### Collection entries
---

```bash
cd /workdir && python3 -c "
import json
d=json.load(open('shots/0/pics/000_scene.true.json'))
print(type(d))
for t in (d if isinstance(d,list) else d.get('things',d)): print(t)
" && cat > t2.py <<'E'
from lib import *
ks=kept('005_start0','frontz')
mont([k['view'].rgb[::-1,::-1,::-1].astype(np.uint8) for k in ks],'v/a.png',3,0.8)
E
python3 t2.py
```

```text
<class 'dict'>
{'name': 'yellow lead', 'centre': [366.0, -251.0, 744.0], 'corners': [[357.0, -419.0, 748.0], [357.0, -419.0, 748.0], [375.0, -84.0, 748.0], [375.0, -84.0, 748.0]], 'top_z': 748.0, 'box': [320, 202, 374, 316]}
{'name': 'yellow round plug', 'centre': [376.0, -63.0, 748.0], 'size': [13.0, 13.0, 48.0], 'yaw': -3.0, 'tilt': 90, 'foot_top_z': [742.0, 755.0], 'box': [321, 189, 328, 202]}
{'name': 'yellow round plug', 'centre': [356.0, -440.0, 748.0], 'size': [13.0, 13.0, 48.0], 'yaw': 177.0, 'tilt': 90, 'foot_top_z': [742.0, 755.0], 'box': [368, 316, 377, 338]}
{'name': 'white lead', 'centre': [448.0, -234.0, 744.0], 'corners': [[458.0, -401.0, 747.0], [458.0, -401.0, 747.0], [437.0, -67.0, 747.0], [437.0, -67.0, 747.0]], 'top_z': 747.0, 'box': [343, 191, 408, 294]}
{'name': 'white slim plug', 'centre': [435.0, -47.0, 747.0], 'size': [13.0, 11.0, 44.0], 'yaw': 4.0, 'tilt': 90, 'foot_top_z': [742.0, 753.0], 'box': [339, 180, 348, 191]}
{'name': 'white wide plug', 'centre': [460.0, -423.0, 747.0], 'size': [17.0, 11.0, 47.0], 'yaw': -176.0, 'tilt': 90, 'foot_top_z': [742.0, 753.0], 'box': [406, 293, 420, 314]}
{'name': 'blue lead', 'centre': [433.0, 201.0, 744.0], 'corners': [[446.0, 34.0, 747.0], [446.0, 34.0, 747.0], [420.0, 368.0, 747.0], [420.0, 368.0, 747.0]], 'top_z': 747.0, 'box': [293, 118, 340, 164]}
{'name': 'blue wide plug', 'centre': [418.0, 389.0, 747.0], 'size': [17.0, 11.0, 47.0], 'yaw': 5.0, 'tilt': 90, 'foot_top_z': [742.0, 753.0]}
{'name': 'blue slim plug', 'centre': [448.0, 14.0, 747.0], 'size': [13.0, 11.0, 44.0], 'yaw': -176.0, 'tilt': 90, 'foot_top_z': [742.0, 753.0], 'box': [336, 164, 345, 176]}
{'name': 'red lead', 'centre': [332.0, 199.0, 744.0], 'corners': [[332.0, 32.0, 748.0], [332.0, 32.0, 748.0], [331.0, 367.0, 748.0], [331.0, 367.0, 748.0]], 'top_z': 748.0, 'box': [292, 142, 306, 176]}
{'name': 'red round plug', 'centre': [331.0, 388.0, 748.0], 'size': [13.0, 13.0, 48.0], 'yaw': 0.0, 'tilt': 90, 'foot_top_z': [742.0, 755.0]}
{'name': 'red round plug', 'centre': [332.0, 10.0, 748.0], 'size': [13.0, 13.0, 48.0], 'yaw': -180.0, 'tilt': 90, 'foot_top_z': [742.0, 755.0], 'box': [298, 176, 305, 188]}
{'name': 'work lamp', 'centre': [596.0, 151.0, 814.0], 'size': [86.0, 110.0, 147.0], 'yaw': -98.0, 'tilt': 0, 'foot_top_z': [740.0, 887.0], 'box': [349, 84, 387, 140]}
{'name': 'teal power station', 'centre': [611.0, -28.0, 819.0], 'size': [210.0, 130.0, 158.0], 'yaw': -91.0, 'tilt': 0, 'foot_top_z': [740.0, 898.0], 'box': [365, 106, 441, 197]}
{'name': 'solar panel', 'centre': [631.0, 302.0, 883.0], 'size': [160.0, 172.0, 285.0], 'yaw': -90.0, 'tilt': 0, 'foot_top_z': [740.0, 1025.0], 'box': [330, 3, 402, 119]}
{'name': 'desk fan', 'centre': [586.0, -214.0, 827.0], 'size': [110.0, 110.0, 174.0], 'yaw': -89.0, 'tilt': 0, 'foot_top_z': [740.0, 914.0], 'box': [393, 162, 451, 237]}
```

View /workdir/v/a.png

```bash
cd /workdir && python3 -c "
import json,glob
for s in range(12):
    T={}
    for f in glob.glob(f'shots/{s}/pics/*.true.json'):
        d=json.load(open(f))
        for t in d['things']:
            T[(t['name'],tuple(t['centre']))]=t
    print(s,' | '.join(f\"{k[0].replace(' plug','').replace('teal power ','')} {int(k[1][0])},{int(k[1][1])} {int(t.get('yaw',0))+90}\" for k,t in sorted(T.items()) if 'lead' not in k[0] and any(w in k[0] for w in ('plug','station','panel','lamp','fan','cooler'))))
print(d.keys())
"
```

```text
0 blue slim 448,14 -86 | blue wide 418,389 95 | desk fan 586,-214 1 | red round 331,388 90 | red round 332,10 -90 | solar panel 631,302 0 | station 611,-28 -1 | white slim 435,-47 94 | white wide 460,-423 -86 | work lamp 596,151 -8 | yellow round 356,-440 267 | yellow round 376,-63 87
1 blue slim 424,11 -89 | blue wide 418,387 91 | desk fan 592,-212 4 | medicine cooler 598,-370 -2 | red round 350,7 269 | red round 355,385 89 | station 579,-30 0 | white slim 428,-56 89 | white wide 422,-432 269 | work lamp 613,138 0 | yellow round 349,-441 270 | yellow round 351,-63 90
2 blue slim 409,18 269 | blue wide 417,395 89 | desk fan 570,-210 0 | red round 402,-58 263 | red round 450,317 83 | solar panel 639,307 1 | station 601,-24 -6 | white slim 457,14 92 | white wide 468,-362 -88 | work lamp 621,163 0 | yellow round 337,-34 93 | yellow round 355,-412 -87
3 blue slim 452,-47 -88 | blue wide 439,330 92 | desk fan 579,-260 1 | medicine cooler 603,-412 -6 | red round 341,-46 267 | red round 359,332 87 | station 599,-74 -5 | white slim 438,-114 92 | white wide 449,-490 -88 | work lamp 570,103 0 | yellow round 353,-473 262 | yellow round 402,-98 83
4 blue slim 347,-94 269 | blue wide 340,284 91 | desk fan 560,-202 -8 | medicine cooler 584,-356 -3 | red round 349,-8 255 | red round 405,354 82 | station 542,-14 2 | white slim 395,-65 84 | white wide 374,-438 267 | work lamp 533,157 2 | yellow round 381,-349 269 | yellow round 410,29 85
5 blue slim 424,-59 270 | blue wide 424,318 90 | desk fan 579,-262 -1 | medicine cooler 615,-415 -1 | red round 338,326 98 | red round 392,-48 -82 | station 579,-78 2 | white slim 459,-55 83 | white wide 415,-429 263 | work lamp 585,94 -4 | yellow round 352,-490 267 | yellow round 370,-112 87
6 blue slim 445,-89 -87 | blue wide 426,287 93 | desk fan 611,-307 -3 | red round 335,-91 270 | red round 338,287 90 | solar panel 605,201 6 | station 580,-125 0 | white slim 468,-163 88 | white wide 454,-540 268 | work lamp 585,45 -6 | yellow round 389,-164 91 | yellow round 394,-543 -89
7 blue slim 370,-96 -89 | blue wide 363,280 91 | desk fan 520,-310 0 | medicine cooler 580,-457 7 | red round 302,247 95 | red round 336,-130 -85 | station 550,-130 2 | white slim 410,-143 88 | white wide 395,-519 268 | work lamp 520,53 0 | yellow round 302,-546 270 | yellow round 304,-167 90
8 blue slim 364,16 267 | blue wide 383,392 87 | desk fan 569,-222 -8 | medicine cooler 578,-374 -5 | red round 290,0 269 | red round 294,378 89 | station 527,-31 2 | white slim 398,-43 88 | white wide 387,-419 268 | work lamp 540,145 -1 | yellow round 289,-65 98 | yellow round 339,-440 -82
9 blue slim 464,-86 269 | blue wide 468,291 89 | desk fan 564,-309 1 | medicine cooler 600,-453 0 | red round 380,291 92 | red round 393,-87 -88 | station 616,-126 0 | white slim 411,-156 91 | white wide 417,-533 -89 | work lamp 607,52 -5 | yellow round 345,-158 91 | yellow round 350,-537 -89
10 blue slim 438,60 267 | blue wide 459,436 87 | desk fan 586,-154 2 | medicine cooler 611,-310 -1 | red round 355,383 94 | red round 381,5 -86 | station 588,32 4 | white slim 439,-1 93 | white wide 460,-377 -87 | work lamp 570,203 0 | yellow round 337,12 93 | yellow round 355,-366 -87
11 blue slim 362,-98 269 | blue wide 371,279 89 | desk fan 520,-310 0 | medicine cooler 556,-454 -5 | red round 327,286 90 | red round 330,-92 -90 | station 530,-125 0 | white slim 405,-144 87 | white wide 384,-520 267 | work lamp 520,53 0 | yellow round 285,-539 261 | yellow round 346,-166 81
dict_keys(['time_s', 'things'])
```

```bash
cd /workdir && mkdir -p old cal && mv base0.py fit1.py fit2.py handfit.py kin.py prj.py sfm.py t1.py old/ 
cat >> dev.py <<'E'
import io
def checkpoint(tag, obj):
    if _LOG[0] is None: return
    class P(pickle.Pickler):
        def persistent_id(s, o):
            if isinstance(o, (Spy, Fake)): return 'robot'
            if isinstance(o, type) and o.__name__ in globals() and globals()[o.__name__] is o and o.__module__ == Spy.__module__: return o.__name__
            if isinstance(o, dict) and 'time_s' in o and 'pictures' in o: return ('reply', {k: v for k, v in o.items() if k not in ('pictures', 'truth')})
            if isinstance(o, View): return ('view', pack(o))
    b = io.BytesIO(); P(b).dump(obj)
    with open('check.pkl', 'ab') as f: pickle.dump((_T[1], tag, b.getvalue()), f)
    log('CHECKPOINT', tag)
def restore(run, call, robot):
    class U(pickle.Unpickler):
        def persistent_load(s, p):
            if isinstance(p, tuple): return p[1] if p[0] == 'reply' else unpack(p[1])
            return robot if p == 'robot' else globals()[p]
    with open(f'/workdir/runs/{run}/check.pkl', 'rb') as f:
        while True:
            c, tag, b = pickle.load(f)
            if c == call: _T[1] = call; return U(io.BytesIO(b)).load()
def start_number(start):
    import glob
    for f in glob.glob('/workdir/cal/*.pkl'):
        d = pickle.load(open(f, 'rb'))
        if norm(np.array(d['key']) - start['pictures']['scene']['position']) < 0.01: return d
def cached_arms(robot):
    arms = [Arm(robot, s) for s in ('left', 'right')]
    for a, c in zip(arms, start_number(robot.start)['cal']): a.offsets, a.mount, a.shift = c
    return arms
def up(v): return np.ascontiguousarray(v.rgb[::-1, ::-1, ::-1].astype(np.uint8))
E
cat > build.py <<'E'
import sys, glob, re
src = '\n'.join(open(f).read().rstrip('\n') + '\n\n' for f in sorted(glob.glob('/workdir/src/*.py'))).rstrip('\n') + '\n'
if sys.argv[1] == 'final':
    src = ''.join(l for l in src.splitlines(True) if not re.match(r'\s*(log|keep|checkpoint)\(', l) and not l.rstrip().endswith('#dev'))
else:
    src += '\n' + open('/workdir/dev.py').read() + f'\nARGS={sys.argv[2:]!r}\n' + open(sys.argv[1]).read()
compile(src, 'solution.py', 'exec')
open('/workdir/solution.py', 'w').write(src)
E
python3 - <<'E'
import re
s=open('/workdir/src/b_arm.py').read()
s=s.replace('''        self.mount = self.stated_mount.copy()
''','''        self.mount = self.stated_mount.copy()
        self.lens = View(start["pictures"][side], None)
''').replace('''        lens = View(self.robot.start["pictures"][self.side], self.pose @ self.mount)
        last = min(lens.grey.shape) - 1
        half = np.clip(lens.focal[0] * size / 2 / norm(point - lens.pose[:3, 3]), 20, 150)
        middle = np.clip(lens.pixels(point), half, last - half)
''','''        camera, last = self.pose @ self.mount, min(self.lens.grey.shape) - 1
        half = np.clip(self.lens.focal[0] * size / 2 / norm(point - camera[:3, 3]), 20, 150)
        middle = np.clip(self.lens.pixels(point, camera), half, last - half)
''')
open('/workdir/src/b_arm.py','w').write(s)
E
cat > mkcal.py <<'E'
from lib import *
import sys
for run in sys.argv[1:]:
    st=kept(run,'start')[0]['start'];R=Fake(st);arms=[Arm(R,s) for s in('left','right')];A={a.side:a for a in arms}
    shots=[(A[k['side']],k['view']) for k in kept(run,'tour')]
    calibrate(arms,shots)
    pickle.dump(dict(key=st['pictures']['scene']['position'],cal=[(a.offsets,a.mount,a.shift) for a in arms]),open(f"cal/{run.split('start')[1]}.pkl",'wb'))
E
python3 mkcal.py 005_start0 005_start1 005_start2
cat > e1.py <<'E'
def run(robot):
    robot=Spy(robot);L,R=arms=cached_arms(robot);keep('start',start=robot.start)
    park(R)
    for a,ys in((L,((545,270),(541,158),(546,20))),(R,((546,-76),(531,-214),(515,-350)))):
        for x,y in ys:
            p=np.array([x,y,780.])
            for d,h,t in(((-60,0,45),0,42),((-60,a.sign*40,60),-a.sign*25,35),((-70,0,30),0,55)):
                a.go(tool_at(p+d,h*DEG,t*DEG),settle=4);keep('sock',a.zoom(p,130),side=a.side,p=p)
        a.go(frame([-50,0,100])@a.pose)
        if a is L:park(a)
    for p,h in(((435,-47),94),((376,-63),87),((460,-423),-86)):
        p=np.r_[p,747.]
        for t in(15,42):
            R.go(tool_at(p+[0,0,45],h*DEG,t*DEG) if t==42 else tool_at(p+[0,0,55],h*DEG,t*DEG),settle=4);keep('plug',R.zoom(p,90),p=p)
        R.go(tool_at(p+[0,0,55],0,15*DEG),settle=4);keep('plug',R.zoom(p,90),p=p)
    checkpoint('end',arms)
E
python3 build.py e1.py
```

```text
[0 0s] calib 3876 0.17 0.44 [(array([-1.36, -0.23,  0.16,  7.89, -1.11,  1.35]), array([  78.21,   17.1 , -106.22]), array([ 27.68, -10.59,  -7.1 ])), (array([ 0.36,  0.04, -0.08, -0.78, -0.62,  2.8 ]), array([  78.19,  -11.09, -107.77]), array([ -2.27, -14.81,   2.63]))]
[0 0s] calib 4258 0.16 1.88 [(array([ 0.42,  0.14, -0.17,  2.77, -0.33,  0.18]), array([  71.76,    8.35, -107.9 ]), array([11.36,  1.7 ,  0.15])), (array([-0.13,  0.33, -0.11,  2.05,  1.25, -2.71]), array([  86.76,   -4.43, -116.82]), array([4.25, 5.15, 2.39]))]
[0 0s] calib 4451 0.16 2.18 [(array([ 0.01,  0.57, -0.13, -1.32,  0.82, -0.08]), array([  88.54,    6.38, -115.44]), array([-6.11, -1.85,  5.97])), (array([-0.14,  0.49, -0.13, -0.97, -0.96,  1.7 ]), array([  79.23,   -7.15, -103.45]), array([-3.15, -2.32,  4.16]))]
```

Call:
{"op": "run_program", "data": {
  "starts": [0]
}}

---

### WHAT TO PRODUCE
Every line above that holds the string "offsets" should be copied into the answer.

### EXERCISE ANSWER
    for a, c in zip(arms, start_number(robot.start)['cal']): a.offsets, a.mount, a.shift = c
    pickle.dump(dict(key=st['pictures']['scene']['position'],cal=[(a.offsets,a.mount,a.shift) for a in arms]),open(f"cal/{run.split('start')[1]}.pkl",'wb'))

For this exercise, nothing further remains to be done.